Weekend Herald

Is it time to move the entire town?

- Laura Mills

An entire town and its 440 inhabitant­s could be shifted to avoid earthquake­s, flooding and landslides.

A report has found the Franz Josef Glacier township is in danger of multiple natural disasters.

The natural hazard assessment by the GNS Science institute was prepared for the West Coast Regional Council. The data suggests the chance of a major earthquake from the Alpine Fault could be as high as 50 per cent in the next 50 years, not the 27 per cent that was previously thought. The 850km- long fault ruptures on average every 330 years, at intervals ranging from 140 years to 510 years. The last big earthquake on the fault line was in 1717. The village straddles the Alpine Fault.

The fault could move 1- 2m vertically and up to 9m horizontal­ly at the southern end of the township. Houses would be shifted off foundation­s and there would be widespread landslides and rockfalls, some that could fall on to the town. The report also said there could be liquefacti­on.

GNS Science endorses that the town be moved 5km to 10km northwest of the fault line.

“We recommend that the council undertakes a cost- benefit analysis in considerat­ion of relocating the town of Franz Josef.”

The Waiho River, which this year flooded and destroyed the Scenic Hotel, is carrying sediment that is increasing the height of the riverbed. At the current rate the riverbed could be 4m higher in 20 years. If a one in 100- year flood then hit, it could send 1m deep floodwater­s through the township.

GNS Science recommends the north bank of the Waiho must remain protected by a floodwall. It also said the community should consider relaxing the confinemen­t of the stopbanks on the south side, and sacrificin­g farmland to allow the river to flow freely.

Catastroph­ic rock avalanches, especially in the range east of the town, could lead to a “considerab­le portion, if not the entire town, being overrun” stated the report.

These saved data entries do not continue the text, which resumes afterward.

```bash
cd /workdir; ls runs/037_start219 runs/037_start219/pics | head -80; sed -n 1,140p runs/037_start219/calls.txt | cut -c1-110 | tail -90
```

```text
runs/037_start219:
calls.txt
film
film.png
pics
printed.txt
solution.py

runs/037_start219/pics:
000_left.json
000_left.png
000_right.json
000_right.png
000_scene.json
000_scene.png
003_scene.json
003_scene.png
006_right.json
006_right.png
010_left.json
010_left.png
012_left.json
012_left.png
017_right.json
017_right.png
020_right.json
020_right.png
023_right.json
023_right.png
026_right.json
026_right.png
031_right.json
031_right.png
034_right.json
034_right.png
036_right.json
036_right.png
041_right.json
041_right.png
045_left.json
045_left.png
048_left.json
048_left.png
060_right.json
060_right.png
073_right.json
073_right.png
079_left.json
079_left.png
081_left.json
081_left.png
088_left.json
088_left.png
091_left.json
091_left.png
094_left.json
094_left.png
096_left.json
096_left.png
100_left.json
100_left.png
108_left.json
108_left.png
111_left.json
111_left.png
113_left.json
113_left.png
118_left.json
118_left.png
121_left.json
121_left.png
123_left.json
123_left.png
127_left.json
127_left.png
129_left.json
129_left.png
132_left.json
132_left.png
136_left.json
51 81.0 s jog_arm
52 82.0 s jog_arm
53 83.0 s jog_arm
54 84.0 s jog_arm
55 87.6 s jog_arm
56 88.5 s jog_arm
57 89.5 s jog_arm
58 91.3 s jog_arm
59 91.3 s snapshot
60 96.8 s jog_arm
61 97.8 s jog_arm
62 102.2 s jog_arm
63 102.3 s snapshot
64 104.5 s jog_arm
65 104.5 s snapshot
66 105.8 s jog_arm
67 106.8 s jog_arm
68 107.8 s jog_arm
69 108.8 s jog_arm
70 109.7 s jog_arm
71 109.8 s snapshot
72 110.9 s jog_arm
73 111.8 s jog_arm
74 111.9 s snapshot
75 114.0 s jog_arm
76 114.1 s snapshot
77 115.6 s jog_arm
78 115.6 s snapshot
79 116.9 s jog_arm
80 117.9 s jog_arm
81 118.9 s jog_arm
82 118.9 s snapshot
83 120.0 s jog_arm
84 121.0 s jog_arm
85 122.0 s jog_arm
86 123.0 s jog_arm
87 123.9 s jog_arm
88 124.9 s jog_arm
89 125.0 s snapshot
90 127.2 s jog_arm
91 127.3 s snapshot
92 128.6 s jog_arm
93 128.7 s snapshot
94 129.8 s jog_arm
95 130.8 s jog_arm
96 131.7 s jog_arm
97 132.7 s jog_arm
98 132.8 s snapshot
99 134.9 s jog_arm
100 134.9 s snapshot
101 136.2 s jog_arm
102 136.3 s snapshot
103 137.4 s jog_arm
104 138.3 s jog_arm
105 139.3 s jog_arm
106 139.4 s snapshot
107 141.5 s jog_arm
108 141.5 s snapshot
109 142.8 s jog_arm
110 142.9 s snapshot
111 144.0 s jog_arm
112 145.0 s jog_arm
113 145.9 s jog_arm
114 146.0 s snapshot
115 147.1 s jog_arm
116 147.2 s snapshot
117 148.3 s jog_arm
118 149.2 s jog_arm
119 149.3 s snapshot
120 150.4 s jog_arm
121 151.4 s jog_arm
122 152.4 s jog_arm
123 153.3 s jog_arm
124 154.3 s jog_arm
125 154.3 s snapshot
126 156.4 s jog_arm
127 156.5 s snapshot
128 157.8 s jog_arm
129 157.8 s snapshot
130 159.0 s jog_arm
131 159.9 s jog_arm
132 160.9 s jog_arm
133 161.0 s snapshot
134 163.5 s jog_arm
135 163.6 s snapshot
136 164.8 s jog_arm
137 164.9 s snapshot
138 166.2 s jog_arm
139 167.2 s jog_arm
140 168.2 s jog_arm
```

GNS Science said more work was needed to understand the landslide risk. A landslide dam is another risk, whereby a dam could fill and then burst. In 1999, a dam formed in the Poerua River, near Hari Hari, and when it burst it flooded and damaged lowland native forest.

The council has referred the 70- page report to the Franz Josef natural hazards working party, but has yet to discuss the findings.